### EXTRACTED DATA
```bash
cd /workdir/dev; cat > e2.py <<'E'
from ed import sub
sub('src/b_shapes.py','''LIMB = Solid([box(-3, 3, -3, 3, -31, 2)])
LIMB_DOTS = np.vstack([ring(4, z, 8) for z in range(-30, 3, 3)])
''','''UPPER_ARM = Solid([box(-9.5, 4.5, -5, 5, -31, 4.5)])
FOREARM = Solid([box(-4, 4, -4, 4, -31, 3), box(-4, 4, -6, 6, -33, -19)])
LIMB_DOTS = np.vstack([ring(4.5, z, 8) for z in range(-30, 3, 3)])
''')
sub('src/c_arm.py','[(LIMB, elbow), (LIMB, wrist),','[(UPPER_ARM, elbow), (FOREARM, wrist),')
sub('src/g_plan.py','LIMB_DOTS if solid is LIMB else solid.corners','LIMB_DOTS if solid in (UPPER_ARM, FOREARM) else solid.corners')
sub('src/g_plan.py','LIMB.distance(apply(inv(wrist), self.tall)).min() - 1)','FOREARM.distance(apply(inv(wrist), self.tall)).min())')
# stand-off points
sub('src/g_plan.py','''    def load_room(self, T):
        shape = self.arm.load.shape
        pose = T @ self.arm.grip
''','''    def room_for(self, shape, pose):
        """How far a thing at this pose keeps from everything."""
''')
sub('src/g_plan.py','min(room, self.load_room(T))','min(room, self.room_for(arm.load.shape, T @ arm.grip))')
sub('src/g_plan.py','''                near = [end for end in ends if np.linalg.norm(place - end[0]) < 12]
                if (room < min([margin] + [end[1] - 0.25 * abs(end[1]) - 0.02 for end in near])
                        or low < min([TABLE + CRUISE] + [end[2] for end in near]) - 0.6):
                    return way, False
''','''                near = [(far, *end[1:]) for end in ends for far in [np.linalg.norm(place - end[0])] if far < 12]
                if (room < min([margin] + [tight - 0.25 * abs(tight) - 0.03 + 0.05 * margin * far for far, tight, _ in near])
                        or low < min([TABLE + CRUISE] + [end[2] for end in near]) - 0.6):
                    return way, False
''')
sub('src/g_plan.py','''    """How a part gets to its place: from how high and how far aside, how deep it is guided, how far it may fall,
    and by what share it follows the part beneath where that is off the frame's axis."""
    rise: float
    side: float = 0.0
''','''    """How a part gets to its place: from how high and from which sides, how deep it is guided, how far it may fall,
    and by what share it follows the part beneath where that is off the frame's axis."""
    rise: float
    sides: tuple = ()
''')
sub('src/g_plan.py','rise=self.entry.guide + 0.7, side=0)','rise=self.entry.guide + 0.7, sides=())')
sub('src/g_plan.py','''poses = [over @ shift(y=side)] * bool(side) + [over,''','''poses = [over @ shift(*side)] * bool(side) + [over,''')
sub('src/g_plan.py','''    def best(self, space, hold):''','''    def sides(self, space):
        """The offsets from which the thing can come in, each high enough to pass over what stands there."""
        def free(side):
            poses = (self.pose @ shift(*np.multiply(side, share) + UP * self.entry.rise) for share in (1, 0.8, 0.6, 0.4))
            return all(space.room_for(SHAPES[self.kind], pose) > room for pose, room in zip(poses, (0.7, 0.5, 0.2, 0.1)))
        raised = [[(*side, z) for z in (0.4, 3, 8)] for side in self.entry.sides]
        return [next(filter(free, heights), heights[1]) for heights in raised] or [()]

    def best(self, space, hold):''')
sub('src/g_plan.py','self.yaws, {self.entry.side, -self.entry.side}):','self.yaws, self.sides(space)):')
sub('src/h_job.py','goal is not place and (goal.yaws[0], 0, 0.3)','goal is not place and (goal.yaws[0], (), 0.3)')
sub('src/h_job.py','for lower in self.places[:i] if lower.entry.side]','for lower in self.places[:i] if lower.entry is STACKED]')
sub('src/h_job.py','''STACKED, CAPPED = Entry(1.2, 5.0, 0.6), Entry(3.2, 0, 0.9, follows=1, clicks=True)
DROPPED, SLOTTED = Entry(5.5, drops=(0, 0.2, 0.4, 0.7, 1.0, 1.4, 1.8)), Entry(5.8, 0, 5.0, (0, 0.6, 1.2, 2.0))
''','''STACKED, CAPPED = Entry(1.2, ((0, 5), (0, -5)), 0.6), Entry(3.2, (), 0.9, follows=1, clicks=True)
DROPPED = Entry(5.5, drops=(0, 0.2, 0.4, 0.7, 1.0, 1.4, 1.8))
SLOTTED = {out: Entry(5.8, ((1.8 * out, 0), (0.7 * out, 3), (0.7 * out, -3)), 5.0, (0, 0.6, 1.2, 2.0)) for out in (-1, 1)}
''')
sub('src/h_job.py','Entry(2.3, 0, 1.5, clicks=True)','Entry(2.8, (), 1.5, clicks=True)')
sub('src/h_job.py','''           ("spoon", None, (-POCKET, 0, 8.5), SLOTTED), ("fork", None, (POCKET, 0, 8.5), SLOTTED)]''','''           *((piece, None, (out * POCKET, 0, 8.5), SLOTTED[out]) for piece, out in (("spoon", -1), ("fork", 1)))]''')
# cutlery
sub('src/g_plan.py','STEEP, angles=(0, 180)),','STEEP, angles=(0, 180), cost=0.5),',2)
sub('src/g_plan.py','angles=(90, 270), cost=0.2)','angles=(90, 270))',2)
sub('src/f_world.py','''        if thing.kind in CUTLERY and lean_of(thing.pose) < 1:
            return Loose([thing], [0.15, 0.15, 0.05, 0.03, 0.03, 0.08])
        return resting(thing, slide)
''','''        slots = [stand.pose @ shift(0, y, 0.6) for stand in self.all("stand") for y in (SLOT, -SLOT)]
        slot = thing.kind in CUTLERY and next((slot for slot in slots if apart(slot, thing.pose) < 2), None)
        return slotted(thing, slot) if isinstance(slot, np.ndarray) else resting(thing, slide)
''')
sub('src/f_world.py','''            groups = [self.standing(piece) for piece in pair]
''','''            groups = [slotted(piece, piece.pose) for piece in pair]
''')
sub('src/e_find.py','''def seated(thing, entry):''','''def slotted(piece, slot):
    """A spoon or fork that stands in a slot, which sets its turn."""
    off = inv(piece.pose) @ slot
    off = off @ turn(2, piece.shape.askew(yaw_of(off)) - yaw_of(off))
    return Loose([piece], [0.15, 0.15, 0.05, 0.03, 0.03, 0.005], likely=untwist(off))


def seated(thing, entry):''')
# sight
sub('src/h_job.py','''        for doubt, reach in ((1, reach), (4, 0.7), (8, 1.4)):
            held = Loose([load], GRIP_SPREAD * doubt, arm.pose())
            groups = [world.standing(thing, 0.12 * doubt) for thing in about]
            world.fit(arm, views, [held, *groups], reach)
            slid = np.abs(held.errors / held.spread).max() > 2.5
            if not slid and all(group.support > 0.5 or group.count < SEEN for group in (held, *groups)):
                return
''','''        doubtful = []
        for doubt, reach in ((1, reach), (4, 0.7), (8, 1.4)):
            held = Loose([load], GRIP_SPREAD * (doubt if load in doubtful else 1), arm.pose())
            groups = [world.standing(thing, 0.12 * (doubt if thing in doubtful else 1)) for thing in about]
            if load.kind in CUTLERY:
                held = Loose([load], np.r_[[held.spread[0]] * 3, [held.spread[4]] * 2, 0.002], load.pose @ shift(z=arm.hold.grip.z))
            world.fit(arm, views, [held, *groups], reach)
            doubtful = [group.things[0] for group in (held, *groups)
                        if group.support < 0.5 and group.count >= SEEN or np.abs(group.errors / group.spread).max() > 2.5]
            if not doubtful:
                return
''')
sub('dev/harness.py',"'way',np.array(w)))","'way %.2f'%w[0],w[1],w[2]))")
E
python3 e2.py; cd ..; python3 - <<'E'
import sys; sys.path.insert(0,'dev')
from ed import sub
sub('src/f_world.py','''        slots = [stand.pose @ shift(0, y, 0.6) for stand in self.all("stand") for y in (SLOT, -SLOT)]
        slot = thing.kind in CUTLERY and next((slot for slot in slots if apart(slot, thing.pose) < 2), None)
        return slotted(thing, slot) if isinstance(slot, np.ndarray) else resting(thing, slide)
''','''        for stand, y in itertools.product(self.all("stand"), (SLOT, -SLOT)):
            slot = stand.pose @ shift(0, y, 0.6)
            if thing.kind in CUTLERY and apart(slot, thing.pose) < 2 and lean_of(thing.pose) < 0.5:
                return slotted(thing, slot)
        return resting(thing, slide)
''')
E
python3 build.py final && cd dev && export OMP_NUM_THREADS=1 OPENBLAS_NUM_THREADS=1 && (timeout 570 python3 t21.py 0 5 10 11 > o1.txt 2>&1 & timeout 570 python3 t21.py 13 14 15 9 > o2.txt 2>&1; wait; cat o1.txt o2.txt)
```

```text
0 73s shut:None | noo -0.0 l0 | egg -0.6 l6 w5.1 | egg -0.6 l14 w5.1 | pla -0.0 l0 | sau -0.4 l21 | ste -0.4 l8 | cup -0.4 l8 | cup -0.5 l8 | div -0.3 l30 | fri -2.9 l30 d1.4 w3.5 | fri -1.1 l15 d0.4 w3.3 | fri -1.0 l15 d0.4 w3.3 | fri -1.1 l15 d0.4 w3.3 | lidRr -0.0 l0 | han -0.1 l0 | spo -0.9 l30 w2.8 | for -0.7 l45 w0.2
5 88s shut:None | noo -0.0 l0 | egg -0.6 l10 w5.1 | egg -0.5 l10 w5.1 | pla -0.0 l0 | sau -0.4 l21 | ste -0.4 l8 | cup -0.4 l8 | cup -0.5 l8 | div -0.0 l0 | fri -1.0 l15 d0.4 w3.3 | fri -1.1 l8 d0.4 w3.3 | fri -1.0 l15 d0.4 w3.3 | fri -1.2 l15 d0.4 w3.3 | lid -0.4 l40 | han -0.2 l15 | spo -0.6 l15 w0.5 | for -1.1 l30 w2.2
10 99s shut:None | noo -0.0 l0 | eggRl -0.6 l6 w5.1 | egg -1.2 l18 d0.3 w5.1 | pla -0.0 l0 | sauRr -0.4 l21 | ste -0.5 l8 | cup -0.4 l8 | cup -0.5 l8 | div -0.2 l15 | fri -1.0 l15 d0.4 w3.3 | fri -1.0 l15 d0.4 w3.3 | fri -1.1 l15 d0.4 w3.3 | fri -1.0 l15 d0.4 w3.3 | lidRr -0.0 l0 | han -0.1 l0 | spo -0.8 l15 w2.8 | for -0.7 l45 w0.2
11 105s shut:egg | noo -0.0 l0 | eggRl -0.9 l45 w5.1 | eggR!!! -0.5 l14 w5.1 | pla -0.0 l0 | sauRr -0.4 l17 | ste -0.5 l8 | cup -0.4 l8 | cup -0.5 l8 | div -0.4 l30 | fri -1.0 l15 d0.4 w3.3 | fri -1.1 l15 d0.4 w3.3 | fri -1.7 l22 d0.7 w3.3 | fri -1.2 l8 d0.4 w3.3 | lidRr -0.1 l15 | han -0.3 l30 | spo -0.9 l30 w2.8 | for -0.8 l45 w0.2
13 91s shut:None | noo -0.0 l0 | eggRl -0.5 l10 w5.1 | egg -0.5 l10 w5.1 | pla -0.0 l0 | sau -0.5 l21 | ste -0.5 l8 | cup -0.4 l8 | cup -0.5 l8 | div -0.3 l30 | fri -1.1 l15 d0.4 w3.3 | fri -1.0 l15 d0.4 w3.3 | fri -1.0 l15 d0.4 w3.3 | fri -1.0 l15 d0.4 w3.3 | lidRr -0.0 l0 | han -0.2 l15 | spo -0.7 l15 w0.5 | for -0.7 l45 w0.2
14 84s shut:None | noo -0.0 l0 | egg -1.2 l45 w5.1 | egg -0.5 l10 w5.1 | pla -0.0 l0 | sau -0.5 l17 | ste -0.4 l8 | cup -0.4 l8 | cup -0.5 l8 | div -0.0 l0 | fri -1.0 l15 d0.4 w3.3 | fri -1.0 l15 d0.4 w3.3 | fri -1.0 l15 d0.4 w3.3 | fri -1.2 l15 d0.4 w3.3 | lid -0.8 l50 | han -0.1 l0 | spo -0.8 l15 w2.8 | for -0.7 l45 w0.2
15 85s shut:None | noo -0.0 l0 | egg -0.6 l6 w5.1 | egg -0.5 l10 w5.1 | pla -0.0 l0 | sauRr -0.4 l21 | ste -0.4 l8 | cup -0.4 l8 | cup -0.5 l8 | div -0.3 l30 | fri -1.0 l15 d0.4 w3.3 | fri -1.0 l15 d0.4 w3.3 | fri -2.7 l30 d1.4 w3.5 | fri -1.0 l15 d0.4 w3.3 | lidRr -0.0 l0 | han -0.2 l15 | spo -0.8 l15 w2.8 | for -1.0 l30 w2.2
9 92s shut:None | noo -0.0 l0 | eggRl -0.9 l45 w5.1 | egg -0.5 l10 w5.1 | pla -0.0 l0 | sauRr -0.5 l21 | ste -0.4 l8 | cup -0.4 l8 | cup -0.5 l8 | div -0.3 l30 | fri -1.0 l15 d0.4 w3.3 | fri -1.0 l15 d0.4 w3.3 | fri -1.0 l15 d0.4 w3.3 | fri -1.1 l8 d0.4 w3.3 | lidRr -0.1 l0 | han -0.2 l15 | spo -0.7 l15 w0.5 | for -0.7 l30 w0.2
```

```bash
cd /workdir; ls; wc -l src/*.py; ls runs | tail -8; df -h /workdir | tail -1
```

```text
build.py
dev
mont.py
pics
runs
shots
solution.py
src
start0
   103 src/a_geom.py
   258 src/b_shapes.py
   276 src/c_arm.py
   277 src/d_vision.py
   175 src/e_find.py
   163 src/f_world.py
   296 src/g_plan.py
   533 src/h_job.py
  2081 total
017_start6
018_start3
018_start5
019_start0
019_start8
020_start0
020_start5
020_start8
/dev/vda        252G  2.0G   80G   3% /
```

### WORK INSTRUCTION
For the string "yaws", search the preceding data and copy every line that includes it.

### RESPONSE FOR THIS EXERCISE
sub('src/g_plan.py','self.yaws, {self.entry.side, -self.entry.side}):','self.yaws, self.sides(space)):')
sub('src/h_job.py','goal is not place and (goal.yaws[0], 0, 0.3)','goal is not place and (goal.yaws[0], (), 0.3)')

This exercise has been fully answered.